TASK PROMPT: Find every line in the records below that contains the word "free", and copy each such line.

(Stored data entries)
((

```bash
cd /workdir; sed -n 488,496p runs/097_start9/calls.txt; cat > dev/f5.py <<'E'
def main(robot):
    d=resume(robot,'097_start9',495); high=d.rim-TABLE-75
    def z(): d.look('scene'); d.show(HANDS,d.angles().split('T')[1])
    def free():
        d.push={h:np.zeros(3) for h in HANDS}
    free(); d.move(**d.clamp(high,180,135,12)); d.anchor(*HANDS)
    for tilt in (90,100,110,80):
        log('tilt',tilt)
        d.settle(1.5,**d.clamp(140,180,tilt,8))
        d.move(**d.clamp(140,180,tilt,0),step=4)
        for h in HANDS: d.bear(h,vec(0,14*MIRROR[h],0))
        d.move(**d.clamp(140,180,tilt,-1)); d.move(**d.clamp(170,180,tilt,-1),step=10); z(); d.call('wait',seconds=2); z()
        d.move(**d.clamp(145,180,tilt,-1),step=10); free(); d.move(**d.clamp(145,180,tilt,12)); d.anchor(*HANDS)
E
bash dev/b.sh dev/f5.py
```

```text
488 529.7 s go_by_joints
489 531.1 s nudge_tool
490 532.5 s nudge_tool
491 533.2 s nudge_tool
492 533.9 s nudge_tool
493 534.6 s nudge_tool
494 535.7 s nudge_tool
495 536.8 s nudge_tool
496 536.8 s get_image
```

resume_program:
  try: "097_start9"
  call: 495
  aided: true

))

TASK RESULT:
    def free():
    free(); d.move(**d.clamp(high,180,135,12)); d.anchor(*HANDS)
        d.move(**d.clamp(145,180,tilt,-1),step=10); free(); d.move(**d.clamp(145,180,tilt,12)); d.anchor(*HANDS)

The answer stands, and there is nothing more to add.